Ejército y Policía, ¿privados o de ley?

Por primera vez, el poder coercitivo pasó a ser monopolio de la ley y del Estado. Es decir, se “desprivatizó” el poder coercitivo

Ejército

En septiembre de 2008, hace 11 años, un policía mató a un joven en La Paz Centro, León, y el pueblo indignado quemó la estación policial. Las autoridades reconocieron el error, ordenaron una investigación, y fue “conmovedor ver a las máximas autoridades policiales, de manera particular a la primera comisionada, Aminta Granera, y al comisionado Horacio Rocha, presentar excusas, dar el pésame y abrazar a los familiares de la víctima”, como entonces escribí. También dije: la tensa “fibra que tan íntimamente ha unido a la Policía Nacional con la población, al extremo que sigue siendo una de las instituciones del Estado más prestigiada…”, y agregaba: “Afianzar esa atadura de confianza entre policía y ciudadanos, como también entre fuerzas armadas en general y sociedad, es quizá la tarea de convivencia democrática de mayor importancia, y no debemos permitir que nada, ni razones de lucha contra la delincuencia y el crimen organizado, ni mucho menos razones políticas, deterioren ese gran capital político…”.
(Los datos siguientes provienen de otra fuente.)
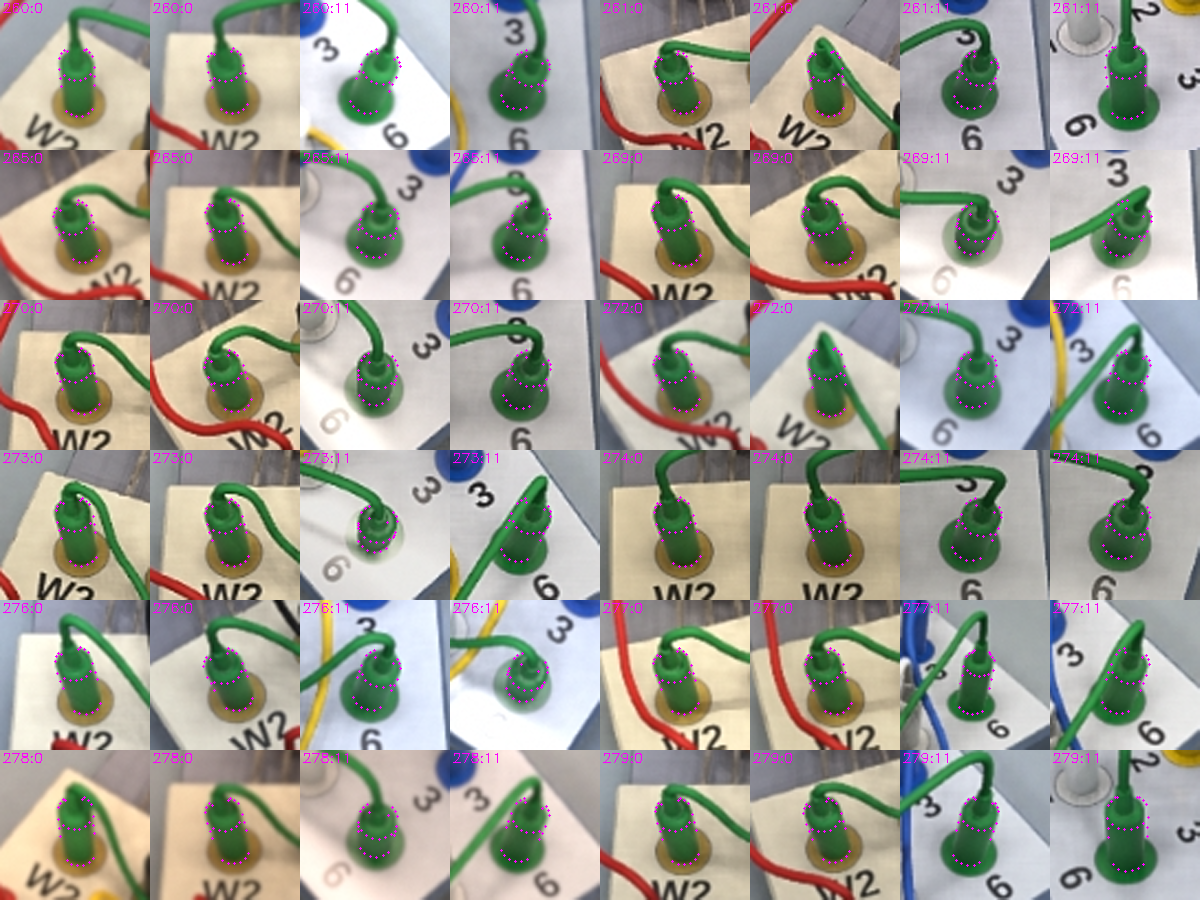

Ese comentario formaba parte de una reflexión general, que he repetido incansablemente: en la transición democrática que puso fin a la guerra civil de los años 80, se institucionalizaron, profesionalizaron y adquirieron naturaleza apartidista el Ejército y Policía. Continuaba en esa reflexión patriótica, en el mes de la Patria, hace 11 años: “Ese fue un progreso histórico gigantesco.

Por primera vez, el poder coercitivo pasó a ser monopolio de la ley y del Estado. Es decir, se “desprivatizó” el poder coercitivo. Antes, siempre estuvo privatizado el poder de las armas: tuvimos ejércitos personales, de un caudillo o dictador, como la guardia somocista, o ejércitos partidarios, como el ejército sandinista, el ejército liberal, el ejército conservador, según el gobierno de turno”.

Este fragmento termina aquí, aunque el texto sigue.